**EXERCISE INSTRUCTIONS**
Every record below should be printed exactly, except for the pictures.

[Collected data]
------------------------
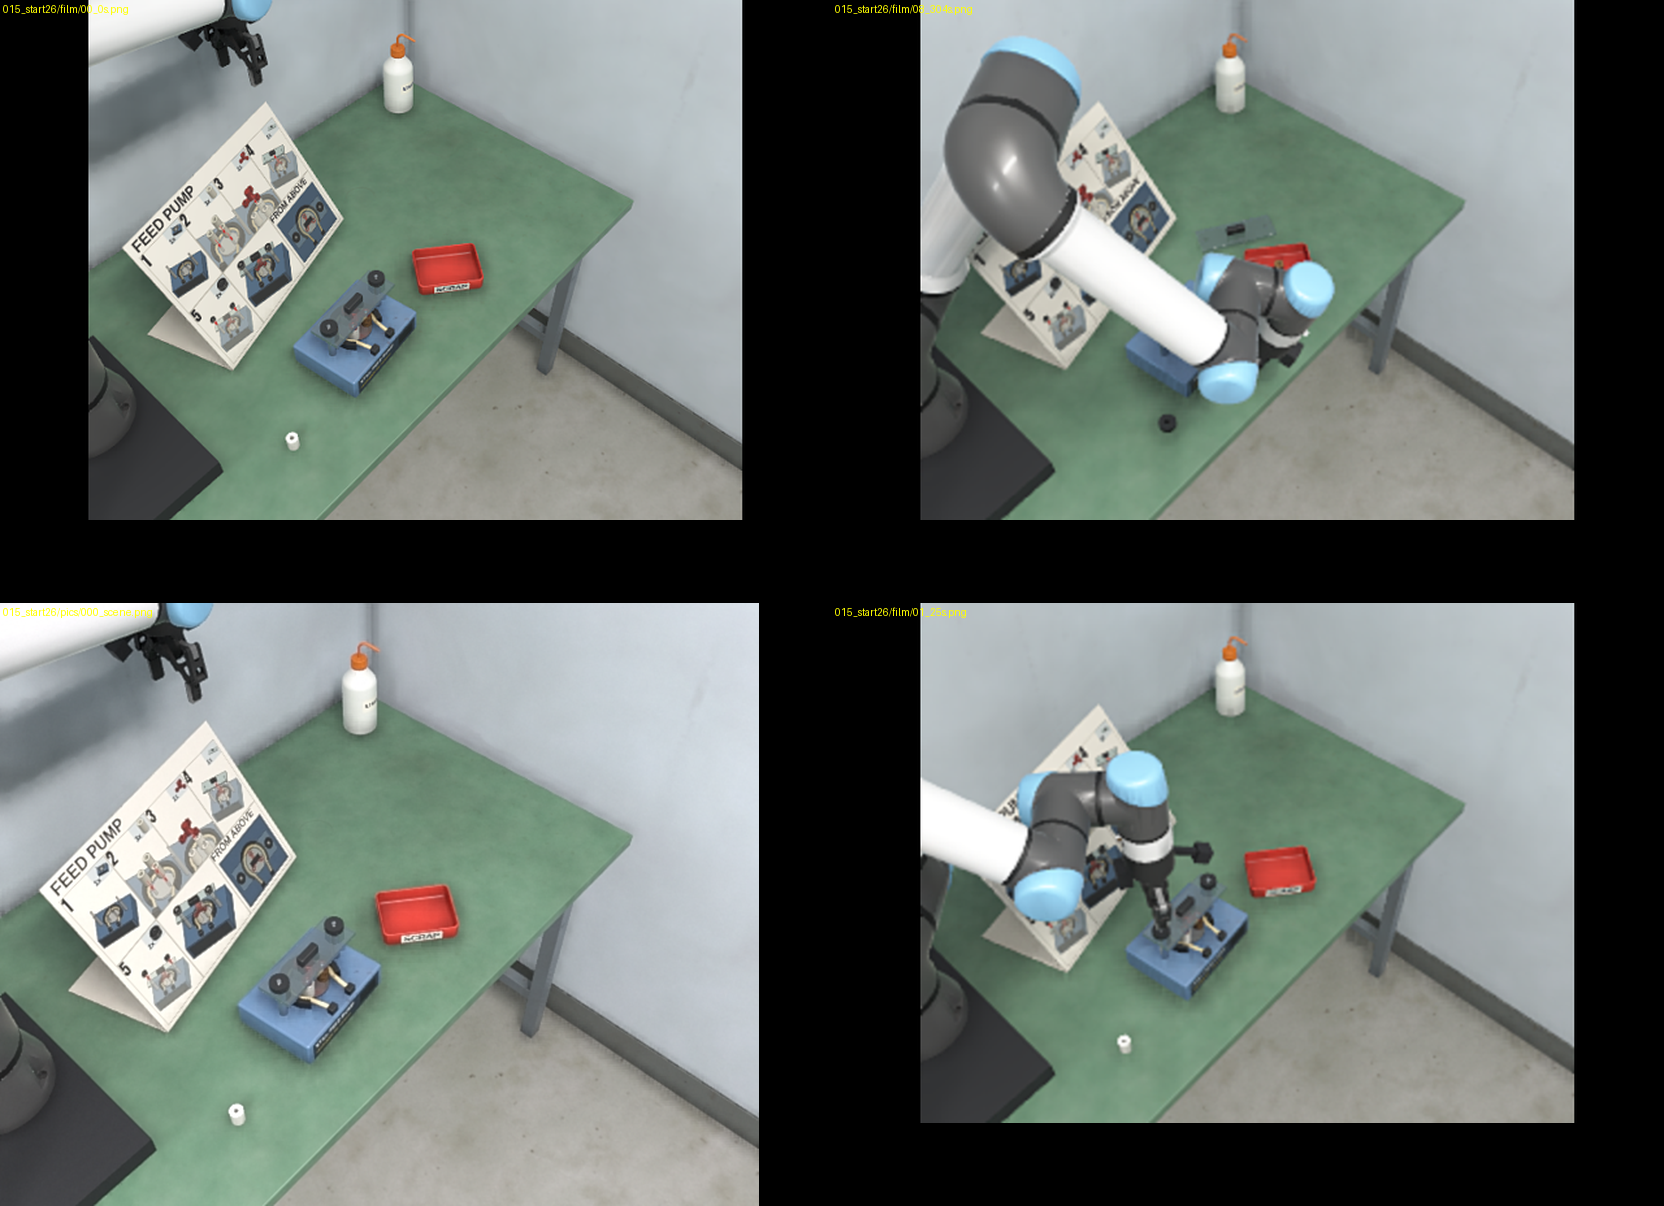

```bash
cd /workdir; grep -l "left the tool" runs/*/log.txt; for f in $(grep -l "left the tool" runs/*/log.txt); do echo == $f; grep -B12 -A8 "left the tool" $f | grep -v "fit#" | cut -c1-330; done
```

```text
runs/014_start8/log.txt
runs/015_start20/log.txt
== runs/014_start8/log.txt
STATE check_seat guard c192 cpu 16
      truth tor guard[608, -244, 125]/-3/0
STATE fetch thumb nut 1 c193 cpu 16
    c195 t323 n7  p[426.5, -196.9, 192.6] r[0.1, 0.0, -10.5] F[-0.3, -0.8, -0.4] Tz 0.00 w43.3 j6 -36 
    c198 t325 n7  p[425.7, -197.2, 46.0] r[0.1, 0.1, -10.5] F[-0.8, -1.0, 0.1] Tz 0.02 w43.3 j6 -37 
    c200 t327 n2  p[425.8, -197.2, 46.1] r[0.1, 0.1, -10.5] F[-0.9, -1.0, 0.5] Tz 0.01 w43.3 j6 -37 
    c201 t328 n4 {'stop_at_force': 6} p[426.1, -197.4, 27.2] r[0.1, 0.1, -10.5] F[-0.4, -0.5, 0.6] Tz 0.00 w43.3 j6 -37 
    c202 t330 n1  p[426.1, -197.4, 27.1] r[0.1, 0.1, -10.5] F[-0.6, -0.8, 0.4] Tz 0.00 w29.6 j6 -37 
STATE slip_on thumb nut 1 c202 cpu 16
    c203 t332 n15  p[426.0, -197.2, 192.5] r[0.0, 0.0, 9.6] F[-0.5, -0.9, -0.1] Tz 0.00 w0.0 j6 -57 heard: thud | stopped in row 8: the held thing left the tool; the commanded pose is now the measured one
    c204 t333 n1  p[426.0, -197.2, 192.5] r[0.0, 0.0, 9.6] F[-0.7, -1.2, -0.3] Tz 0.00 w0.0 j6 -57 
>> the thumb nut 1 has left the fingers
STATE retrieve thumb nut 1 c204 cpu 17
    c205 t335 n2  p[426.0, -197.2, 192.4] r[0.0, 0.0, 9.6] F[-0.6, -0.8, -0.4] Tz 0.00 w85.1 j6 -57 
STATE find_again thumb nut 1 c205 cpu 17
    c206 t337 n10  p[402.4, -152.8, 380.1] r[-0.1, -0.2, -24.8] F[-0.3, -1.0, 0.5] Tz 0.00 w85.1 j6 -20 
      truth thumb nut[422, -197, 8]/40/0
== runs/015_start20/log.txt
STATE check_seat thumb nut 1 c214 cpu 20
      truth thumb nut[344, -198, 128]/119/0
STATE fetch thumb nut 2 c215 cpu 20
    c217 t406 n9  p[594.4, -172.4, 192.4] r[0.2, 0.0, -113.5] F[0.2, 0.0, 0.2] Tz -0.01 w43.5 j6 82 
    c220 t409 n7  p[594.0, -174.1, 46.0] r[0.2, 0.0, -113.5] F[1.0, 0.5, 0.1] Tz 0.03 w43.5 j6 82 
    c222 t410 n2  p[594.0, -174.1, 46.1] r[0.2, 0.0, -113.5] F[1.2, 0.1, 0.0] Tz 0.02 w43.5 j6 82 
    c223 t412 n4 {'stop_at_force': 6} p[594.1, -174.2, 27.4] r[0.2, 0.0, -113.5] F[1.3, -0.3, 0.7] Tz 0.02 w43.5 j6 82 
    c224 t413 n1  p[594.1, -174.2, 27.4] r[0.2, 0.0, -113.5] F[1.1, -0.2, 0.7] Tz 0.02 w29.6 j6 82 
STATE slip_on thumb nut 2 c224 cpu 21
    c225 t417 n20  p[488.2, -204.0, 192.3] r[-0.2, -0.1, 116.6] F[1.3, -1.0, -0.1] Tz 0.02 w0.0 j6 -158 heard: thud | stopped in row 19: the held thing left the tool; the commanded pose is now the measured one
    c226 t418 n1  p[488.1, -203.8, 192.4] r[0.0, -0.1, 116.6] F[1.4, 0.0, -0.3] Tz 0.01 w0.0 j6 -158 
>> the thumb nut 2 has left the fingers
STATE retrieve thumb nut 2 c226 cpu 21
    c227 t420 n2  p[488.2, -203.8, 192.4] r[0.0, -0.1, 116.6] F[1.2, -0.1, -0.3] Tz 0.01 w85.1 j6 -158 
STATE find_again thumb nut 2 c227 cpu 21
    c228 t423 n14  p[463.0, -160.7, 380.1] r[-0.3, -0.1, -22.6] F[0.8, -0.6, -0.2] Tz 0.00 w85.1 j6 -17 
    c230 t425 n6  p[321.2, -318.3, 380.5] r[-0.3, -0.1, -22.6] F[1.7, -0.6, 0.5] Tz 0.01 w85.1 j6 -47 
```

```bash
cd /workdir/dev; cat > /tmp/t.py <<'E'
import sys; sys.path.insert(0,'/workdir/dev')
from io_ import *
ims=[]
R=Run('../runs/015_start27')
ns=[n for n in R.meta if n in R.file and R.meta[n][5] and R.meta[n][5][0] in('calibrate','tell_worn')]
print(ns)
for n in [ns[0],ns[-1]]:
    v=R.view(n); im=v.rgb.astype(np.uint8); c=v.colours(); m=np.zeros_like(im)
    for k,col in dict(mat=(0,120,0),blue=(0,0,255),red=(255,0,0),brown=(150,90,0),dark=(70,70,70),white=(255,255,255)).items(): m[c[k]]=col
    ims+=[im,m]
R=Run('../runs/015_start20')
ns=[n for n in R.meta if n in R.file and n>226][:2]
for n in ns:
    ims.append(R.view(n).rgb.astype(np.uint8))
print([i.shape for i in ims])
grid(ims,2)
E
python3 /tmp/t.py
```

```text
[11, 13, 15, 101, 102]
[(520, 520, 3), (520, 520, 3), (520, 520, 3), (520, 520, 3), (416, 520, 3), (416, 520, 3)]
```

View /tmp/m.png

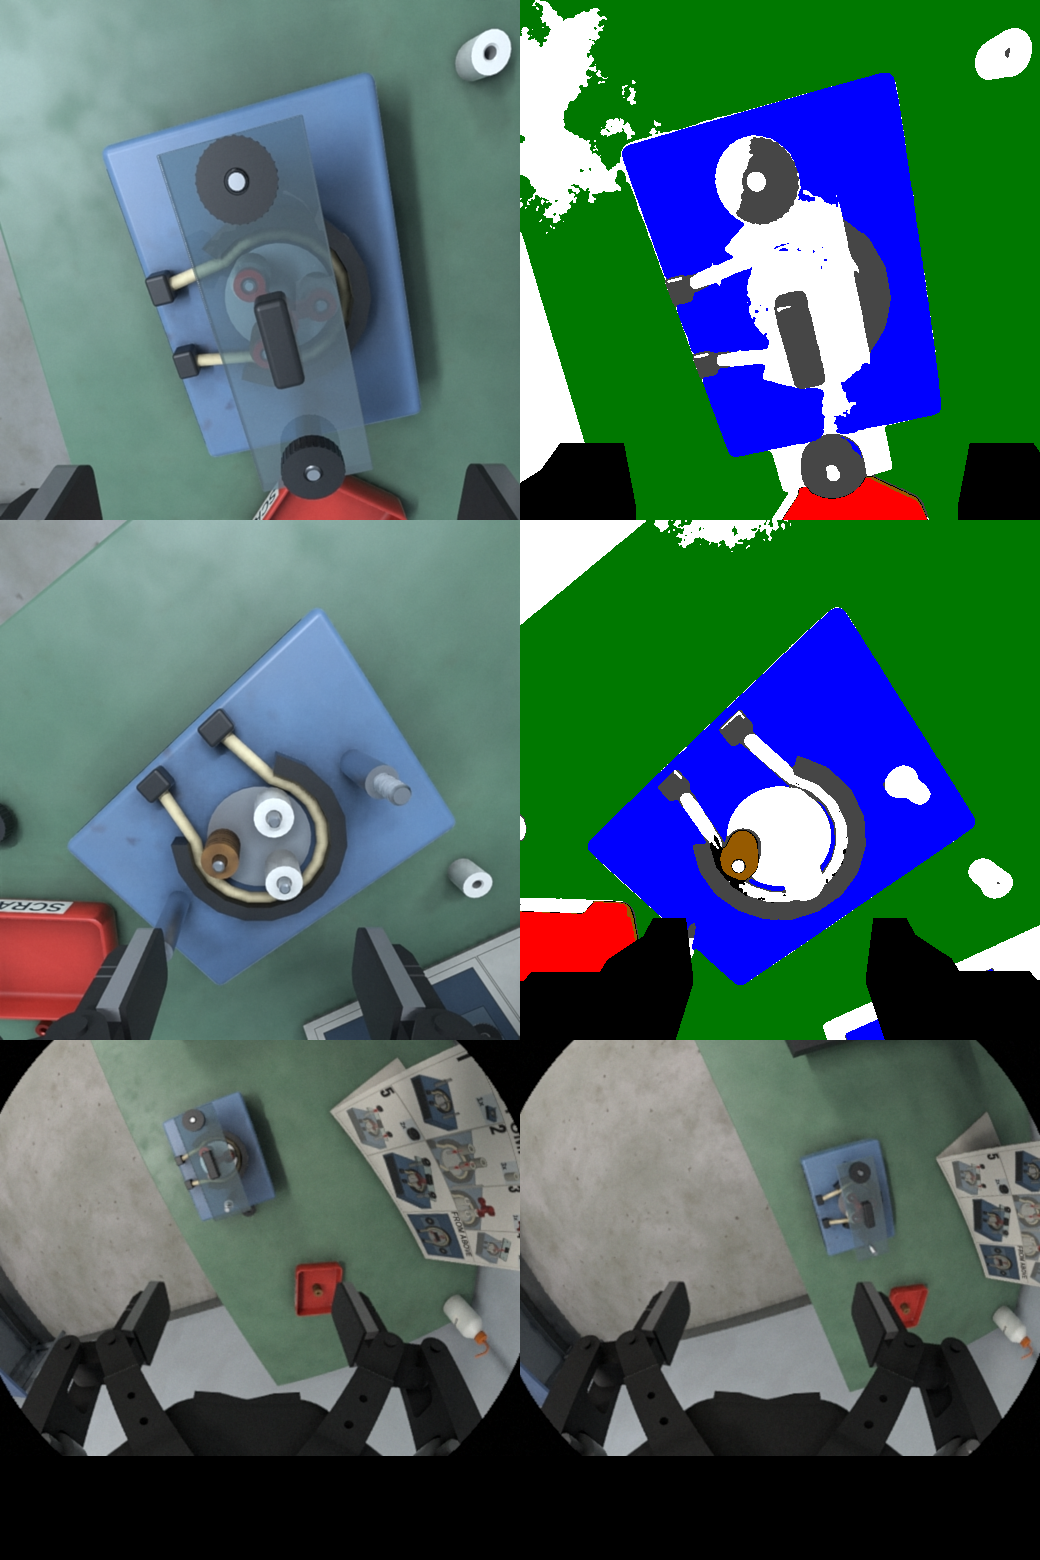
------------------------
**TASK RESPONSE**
```bash
cd /workdir; grep -l "left the tool" runs/*/log.txt; for f in $(grep -l "left the tool" runs/*/log.txt); do echo == $f; grep -B12 -A8 "left the tool" $f | grep -v "fit#" | cut -c1-330; done
```

```text
runs/014_start8/log.txt
runs/015_start20/log.txt
== runs/014_start8/log.txt
STATE check_seat guard c192 cpu 16
      truth tor guard[608, -244, 125]/-3/0
STATE fetch thumb nut 1 c193 cpu 16
    c195 t323 n7  p[426.5, -196.9, 192.6] r[0.1, 0.0, -10.5] F[-0.3, -0.8, -0.4] Tz 0.00 w43.3 j6 -36 
    c198 t325 n7  p[425.7, -197.2, 46.0] r[0.1, 0.1, -10.5] F[-0.8, -1.0, 0.1] Tz 0.02 w43.3 j6 -37 
    c200 t327 n2  p[425.8, -197.2, 46.1] r[0.1, 0.1, -10.5] F[-0.9, -1.0, 0.5] Tz 0.01 w43.3 j6 -37 
    c201 t328 n4 {'stop_at_force': 6} p[426.1, -197.4, 27.2] r[0.1, 0.1, -10.5] F[-0.4, -0.5, 0.6] Tz 0.00 w43.3 j6 -37 
    c202 t330 n1  p[426.1, -197.4, 27.1] r[0.1, 0.1, -10.5] F[-0.6, -0.8, 0.4] Tz 0.00 w29.6 j6 -37 
STATE slip_on thumb nut 1 c202 cpu 16
    c203 t332 n15  p[426.0, -197.2, 192.5] r[0.0, 0.0, 9.6] F[-0.5, -0.9, -0.1] Tz 0.00 w0.0 j6 -57 heard: thud | stopped in row 8: the held thing left the tool; the commanded pose is now the measured one
    c204 t333 n1  p[426.0, -197.2, 192.5] r[0.0, 0.0, 9.6] F[-0.7, -1.2, -0.3] Tz 0.00 w0.0 j6 -57 
>> the thumb nut 1 has left the fingers
STATE retrieve thumb nut 1 c204 cpu 17
    c205 t335 n2  p[426.0, -197.2, 192.4] r[0.0, 0.0, 9.6] F[-0.6, -0.8, -0.4] Tz 0.00 w85.1 j6 -57 
STATE find_again thumb nut 1 c205 cpu 17
    c206 t337 n10  p[402.4, -152.8, 380.1] r[-0.1, -0.2, -24.8] F[-0.3, -1.0, 0.5] Tz 0.00 w85.1 j6 -20 
      truth thumb nut[422, -197, 8]/40/0
== runs/015_start20/log.txt
STATE check_seat thumb nut 1 c214 cpu 20
      truth thumb nut[344, -198, 128]/119/0
STATE fetch thumb nut 2 c215 cpu 20
    c217 t406 n9  p[594.4, -172.4, 192.4] r[0.2, 0.0, -113.5] F[0.2, 0.0, 0.2] Tz -0.01 w43.5 j6 82 
    c220 t409 n7  p[594.0, -174.1, 46.0] r[0.2, 0.0, -113.5] F[1.0, 0.5, 0.1] Tz 0.03 w43.5 j6 82 
    c222 t410 n2  p[594.0, -174.1, 46.1] r[0.2, 0.0, -113.5] F[1.2, 0.1, 0.0] Tz 0.02 w43.5 j6 82 
    c223 t412 n4 {'stop_at_force': 6} p[594.1, -174.2, 27.4] r[0.2, 0.0, -113.5] F[1.3, -0.3, 0.7] Tz 0.02 w43.5 j6 82 
    c224 t413 n1  p[594.1, -174.2, 27.4] r[0.2, 0.0, -113.5] F[1.1, -0.2, 0.7] Tz 0.02 w29.6 j6 82 
STATE slip_on thumb nut 2 c224 cpu 21
    c225 t417 n20  p[488.2, -204.0, 192.3] r[-0.2, -0.1, 116.6] F[1.3, -1.0, -0.1] Tz 0.02 w0.0 j6 -158 heard: thud | stopped in row 19: the held thing left the tool; the commanded pose is now the measured one
    c226 t418 n1  p[488.1, -203.8, 192.4] r[0.0, -0.1, 116.6] F[1.4, 0.0, -0.3] Tz 0.01 w0.0 j6 -158 
>> the thumb nut 2 has left the fingers
STATE retrieve thumb nut 2 c226 cpu 21
    c227 t420 n2  p[488.2, -203.8, 192.4] r[0.0, -0.1, 116.6] F[1.2, -0.1, -0.3] Tz 0.01 w85.1 j6 -158 
STATE find_again thumb nut 2 c227 cpu 21
    c228 t423 n14  p[463.0, -160.7, 380.1] r[-0.3, -0.1, -22.6] F[0.8, -0.6, -0.2] Tz 0.00 w85.1 j6 -17 
    c230 t425 n6  p[321.2, -318.3, 380.5] r[-0.3, -0.1, -22.6] F[1.7, -0.6, 0.5] Tz 0.01 w85.1 j6 -47 
```

```bash
cd /workdir/dev; cat > /tmp/t.py <<'E'
import sys; sys.path.insert(0,'/workdir/dev')
from io_ import *
ims=[]
R=Run('../runs/015_start27')
ns=[n for n in R.meta if n in R.file and R.meta[n][5] and R.meta[n][5][0] in('calibrate','tell_worn')]
print(ns)
for n in [ns[0],ns[-1]]:
    v=R.view(n); im=v.rgb.astype(np.uint8); c=v.colours(); m=np.zeros_like(im)
    for k,col in dict(mat=(0,120,0),blue=(0,0,255),red=(255,0,0),brown=(150,90,0),dark=(70,70,70),white=(255,255,255)).items(): m[c[k]]=col
    ims+=[im,m]
R=Run('../runs/015_start20')
ns=[n for n in R.meta if n in R.file and n>226][:2]
for n in ns:
    ims.append(R.view(n).rgb.astype(np.uint8))
print([i.shape for i in ims])
grid(ims,2)
E
python3 /tmp/t.py
```

```text
[11, 13, 15, 101, 102]
[(520, 520, 3), (520, 520, 3), (520, 520, 3), (520, 520, 3), (416, 520, 3), (416, 520, 3)]
```

View /tmp/m.png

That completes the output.